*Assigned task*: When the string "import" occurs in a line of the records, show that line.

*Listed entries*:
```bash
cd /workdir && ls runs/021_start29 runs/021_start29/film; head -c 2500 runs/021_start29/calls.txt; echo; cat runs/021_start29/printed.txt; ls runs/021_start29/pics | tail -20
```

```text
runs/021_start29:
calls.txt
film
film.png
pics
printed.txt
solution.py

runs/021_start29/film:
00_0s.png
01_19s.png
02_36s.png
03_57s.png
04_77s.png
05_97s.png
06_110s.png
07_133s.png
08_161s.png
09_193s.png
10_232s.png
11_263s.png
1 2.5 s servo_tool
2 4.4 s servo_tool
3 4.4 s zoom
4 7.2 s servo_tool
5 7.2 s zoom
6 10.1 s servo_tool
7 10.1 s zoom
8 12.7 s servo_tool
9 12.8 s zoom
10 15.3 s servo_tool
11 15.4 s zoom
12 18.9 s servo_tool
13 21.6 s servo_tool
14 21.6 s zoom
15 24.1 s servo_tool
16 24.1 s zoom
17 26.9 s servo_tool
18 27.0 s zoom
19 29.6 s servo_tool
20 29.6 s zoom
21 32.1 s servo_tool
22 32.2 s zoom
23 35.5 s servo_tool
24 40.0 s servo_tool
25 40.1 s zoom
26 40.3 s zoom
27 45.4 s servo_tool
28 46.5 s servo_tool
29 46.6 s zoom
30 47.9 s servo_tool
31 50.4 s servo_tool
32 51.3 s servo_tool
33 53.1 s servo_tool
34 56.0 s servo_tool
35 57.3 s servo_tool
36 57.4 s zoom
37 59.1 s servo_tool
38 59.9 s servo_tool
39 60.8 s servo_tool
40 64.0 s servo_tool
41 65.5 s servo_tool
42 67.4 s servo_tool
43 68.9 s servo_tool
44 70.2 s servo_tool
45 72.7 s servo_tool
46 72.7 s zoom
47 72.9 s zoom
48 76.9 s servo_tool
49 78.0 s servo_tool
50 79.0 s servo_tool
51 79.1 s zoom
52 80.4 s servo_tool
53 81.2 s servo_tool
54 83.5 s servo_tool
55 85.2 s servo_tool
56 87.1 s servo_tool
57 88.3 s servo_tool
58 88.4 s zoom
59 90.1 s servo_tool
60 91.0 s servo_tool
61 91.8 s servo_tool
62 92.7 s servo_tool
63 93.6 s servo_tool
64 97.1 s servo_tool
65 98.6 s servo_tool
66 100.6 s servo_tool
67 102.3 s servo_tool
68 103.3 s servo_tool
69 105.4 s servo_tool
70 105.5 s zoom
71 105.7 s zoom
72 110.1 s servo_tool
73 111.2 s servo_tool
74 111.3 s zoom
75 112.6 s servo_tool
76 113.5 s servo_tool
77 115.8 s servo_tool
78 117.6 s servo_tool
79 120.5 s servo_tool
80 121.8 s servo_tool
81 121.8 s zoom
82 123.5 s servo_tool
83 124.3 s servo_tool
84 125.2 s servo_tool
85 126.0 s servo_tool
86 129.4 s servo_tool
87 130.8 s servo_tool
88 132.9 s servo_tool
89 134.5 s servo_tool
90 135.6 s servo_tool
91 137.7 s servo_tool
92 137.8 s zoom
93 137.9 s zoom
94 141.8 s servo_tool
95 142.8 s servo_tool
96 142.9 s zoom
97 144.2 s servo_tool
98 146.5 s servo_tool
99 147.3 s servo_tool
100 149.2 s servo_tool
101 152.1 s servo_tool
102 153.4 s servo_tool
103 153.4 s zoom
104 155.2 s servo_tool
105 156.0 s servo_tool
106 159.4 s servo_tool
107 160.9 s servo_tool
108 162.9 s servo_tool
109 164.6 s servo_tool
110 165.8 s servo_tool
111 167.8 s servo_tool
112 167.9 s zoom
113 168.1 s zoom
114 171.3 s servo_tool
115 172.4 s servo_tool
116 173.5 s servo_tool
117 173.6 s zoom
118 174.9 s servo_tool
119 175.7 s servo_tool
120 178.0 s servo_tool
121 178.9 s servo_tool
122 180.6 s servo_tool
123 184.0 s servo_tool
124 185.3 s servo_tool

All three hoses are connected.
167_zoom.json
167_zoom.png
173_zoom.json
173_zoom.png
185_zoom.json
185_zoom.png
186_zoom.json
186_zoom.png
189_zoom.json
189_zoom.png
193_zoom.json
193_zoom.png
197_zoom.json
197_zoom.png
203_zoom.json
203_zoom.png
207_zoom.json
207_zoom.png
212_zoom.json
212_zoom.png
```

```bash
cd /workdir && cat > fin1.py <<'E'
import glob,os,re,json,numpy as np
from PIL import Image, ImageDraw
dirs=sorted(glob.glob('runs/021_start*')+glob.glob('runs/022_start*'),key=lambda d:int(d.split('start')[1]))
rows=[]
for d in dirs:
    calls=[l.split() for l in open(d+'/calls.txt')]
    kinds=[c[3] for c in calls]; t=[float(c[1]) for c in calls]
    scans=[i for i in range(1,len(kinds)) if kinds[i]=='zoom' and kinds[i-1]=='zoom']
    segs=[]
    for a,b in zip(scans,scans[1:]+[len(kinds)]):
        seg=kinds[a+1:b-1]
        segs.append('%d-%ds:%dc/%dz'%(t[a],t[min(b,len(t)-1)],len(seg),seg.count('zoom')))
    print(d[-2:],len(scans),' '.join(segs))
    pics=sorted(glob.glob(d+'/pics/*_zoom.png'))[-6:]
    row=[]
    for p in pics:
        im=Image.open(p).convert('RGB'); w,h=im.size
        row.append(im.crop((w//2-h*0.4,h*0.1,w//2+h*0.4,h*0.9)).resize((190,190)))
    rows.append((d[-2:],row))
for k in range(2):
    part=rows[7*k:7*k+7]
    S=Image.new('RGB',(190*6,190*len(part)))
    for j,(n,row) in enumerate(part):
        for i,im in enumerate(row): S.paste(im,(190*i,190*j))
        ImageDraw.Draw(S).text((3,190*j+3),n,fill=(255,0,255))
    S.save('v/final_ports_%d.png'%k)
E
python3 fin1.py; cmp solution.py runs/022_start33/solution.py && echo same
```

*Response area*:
import glob,os,re,json,numpy as np
from PIL import Image, ImageDraw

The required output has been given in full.